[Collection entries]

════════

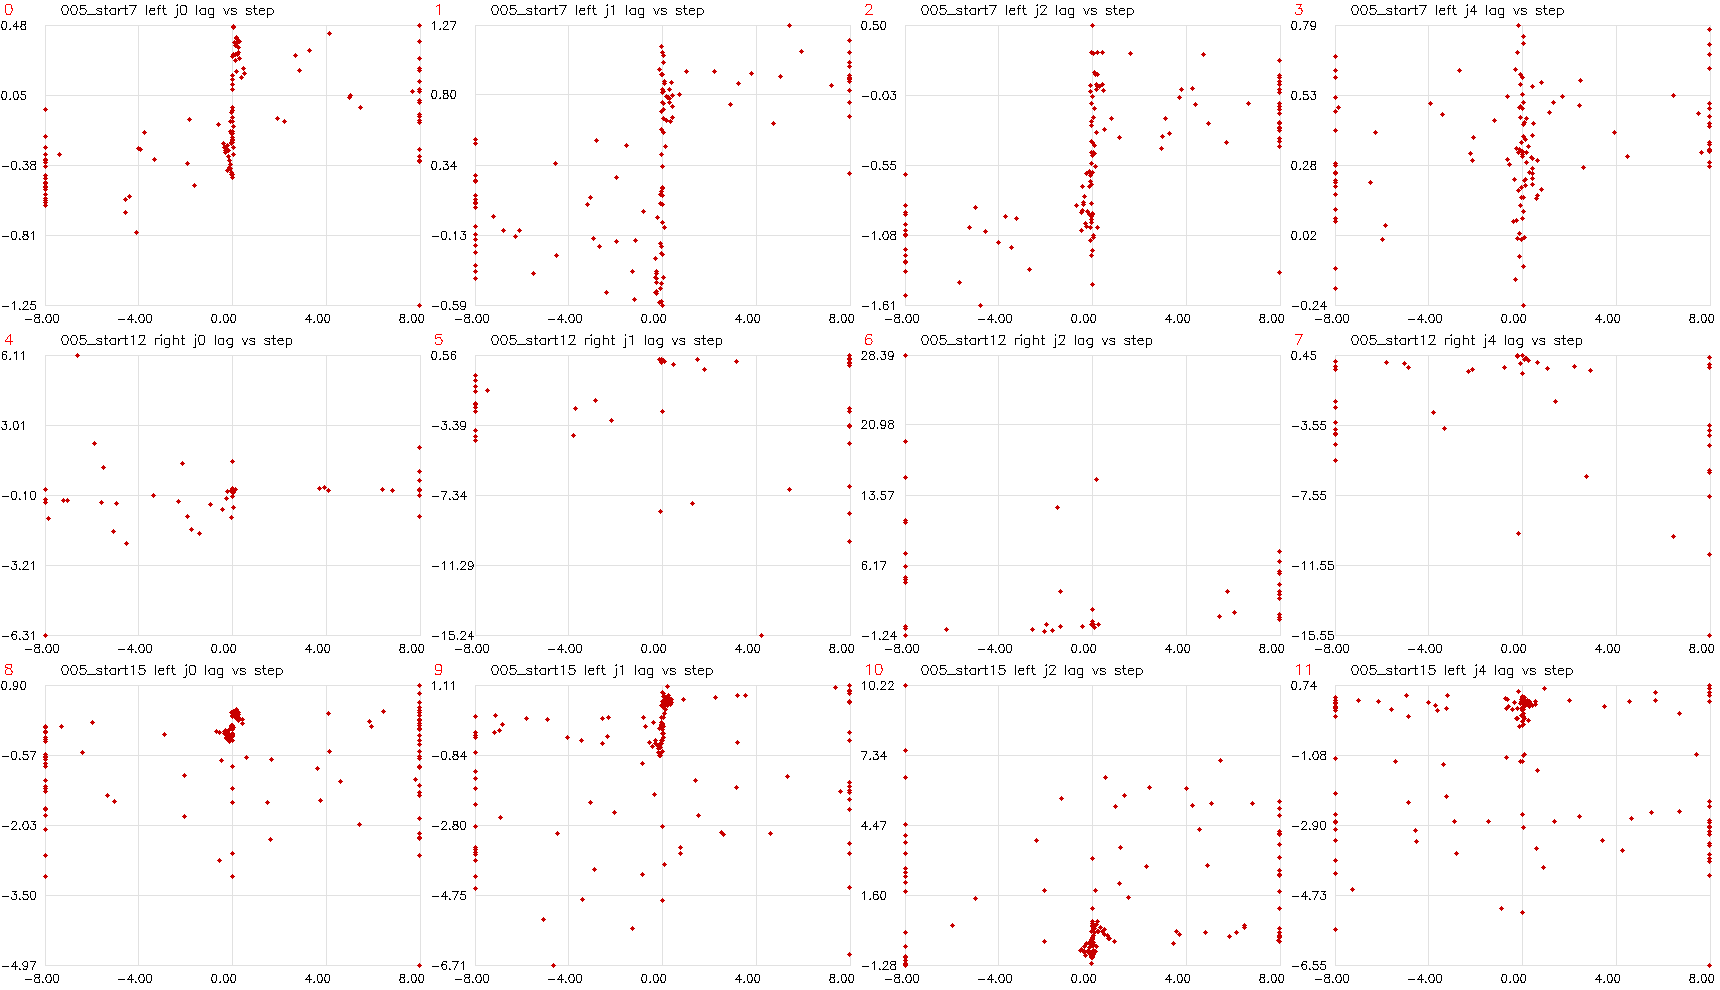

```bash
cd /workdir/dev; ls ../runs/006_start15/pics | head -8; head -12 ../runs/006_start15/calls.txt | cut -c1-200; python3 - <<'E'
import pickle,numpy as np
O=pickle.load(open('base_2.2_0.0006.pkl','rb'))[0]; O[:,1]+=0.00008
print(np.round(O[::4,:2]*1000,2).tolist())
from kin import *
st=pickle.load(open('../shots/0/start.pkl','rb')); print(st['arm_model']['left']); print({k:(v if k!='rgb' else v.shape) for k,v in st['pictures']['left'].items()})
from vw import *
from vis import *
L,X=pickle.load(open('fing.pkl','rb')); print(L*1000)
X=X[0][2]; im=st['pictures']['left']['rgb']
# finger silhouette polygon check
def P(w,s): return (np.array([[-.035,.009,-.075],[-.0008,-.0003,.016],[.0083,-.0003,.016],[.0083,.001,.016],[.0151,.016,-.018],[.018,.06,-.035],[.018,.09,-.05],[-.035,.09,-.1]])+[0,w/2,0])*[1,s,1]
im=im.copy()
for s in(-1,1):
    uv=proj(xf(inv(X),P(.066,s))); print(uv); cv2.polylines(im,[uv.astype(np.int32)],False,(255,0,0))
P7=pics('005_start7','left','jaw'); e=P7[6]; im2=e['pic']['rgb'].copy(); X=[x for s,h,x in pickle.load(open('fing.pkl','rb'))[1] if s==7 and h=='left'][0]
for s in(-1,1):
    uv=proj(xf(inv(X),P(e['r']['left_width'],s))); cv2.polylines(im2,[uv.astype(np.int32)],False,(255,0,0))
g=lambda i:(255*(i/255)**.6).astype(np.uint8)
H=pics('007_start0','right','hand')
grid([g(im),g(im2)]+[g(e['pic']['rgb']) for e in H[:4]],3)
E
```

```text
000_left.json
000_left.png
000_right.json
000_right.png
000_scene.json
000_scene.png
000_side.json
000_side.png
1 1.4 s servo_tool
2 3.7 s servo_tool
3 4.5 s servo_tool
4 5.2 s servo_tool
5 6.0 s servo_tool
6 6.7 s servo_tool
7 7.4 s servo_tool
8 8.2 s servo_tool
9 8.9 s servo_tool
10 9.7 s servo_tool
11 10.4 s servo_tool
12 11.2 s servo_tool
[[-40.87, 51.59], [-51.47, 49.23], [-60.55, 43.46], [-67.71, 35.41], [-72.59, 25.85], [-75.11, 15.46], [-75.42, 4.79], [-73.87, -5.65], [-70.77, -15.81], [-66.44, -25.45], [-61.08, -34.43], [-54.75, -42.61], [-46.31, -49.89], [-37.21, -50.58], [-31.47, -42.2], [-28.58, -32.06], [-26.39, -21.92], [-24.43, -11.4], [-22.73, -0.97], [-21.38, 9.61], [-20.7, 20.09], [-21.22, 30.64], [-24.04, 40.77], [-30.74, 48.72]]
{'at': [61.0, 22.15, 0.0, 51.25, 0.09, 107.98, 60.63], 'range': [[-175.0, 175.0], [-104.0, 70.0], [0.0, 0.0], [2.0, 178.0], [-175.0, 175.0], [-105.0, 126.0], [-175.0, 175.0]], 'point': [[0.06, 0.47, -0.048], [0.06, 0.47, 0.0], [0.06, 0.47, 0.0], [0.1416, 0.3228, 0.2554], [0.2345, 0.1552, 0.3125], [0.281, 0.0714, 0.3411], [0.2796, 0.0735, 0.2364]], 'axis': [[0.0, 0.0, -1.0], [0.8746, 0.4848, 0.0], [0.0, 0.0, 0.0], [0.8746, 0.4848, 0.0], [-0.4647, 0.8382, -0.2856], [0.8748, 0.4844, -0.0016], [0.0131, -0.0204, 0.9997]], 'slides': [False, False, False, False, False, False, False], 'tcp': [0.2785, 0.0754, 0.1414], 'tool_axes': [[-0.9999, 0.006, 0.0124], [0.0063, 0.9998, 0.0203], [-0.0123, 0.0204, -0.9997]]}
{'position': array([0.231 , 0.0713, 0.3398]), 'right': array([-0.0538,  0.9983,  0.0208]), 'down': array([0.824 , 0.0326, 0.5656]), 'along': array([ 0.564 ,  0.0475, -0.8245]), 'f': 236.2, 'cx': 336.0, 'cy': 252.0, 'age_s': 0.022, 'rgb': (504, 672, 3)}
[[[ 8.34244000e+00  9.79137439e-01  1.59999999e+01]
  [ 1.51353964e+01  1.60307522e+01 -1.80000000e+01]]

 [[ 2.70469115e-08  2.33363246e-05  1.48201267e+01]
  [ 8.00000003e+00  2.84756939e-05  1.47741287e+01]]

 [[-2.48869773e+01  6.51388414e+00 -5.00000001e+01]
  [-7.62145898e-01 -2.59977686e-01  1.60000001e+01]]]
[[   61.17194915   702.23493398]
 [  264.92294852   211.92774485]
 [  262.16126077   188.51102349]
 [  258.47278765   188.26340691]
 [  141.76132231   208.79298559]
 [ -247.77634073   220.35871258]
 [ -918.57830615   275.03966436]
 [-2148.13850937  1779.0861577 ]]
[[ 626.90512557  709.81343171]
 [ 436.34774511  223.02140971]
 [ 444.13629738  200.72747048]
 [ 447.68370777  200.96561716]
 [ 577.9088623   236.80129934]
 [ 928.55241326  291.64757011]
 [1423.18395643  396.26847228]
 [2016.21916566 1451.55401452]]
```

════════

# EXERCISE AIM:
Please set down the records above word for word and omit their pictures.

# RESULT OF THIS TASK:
```bash
cd /workdir/dev; ls ../runs/006_start15/pics | head -8; head -12 ../runs/006_start15/calls.txt | cut -c1-200; python3 - <<'E'
import pickle,numpy as np
O=pickle.load(open('base_2.2_0.0006.pkl','rb'))[0]; O[:,1]+=0.00008
print(np.round(O[::4,:2]*1000,2).tolist())
from kin import *
st=pickle.load(open('../shots/0/start.pkl','rb')); print(st['arm_model']['left']); print({k:(v if k!='rgb' else v.shape) for k,v in st['pictures']['left'].items()})
from vw import *
from vis import *
L,X=pickle.load(open('fing.pkl','rb')); print(L*1000)
X=X[0][2]; im=st['pictures']['left']['rgb']
# finger silhouette polygon check
def P(w,s): return (np.array([[-.035,.009,-.075],[-.0008,-.0003,.016],[.0083,-.0003,.016],[.0083,.001,.016],[.0151,.016,-.018],[.018,.06,-.035],[.018,.09,-.05],[-.035,.09,-.1]])+[0,w/2,0])*[1,s,1]
im=im.copy()
for s in(-1,1):
    uv=proj(xf(inv(X),P(.066,s))); print(uv); cv2.polylines(im,[uv.astype(np.int32)],False,(255,0,0))
P7=pics('005_start7','left','jaw'); e=P7[6]; im2=e['pic']['rgb'].copy(); X=[x for s,h,x in pickle.load(open('fing.pkl','rb'))[1] if s==7 and h=='left'][0]
for s in(-1,1):
    uv=proj(xf(inv(X),P(e['r']['left_width'],s))); cv2.polylines(im2,[uv.astype(np.int32)],False,(255,0,0))
g=lambda i:(255*(i/255)**.6).astype(np.uint8)
H=pics('007_start0','right','hand')
grid([g(im),g(im2)]+[g(e['pic']['rgb']) for e in H[:4]],3)
E
```

```text
000_left.json
000_left.png
000_right.json
000_right.png
000_scene.json
000_scene.png
000_side.json
000_side.png
1 1.4 s servo_tool
2 3.7 s servo_tool
3 4.5 s servo_tool
4 5.2 s servo_tool
5 6.0 s servo_tool
6 6.7 s servo_tool
7 7.4 s servo_tool
8 8.2 s servo_tool
9 8.9 s servo_tool
10 9.7 s servo_tool
11 10.4 s servo_tool
12 11.2 s servo_tool
[[-40.87, 51.59], [-51.47, 49.23], [-60.55, 43.46], [-67.71, 35.41], [-72.59, 25.85], [-75.11, 15.46], [-75.42, 4.79], [-73.87, -5.65], [-70.77, -15.81], [-66.44, -25.45], [-61.08, -34.43], [-54.75, -42.61], [-46.31, -49.89], [-37.21, -50.58], [-31.47, -42.2], [-28.58, -32.06], [-26.39, -21.92], [-24.43, -11.4], [-22.73, -0.97], [-21.38, 9.61], [-20.7, 20.09], [-21.22, 30.64], [-24.04, 40.77], [-30.74, 48.72]]
{'at': [61.0, 22.15, 0.0, 51.25, 0.09, 107.98, 60.63], 'range': [[-175.0, 175.0], [-104.0, 70.0], [0.0, 0.0], [2.0, 178.0], [-175.0, 175.0], [-105.0, 126.0], [-175.0, 175.0]], 'point': [[0.06, 0.47, -0.048], [0.06, 0.47, 0.0], [0.06, 0.47, 0.0], [0.1416, 0.3228, 0.2554], [0.2345, 0.1552, 0.3125], [0.281, 0.0714, 0.3411], [0.2796, 0.0735, 0.2364]], 'axis': [[0.0, 0.0, -1.0], [0.8746, 0.4848, 0.0], [0.0, 0.0, 0.0], [0.8746, 0.4848, 0.0], [-0.4647, 0.8382, -0.2856], [0.8748, 0.4844, -0.0016], [0.0131, -0.0204, 0.9997]], 'slides': [False, False, False, False, False, False, False], 'tcp': [0.2785, 0.0754, 0.1414], 'tool_axes': [[-0.9999, 0.006, 0.0124], [0.0063, 0.9998, 0.0203], [-0.0123, 0.0204, -0.9997]]}
{'position': array([0.231 , 0.0713, 0.3398]), 'right': array([-0.0538,  0.9983,  0.0208]), 'down': array([0.824 , 0.0326, 0.5656]), 'along': array([ 0.564 ,  0.0475, -0.8245]), 'f': 236.2, 'cx': 336.0, 'cy': 252.0, 'age_s': 0.022, 'rgb': (504, 672, 3)}
[[[ 8.34244000e+00  9.79137439e-01  1.59999999e+01]
  [ 1.51353964e+01  1.60307522e+01 -1.80000000e+01]]

 [[ 2.70469115e-08  2.33363246e-05  1.48201267e+01]
  [ 8.00000003e+00  2.84756939e-05  1.47741287e+01]]

 [[-2.48869773e+01  6.51388414e+00 -5.00000001e+01]
  [-7.62145898e-01 -2.59977686e-01  1.60000001e+01]]]
[[   61.17194915   702.23493398]
 [  264.92294852   211.92774485]
 [  262.16126077   188.51102349]
 [  258.47278765   188.26340691]
 [  141.76132231   208.79298559]
 [ -247.77634073   220.35871258]
 [ -918.57830615   275.03966436]
 [-2148.13850937  1779.0861577 ]]
[[ 626.90512557  709.81343171]
 [ 436.34774511  223.02140971]
 [ 444.13629738  200.72747048]
 [ 447.68370777  200.96561716]
 [ 577.9088623   236.80129934]
 [ 928.55241326  291.64757011]
 [1423.18395643  396.26847228]
 [2016.21916566 1451.55401452]]
```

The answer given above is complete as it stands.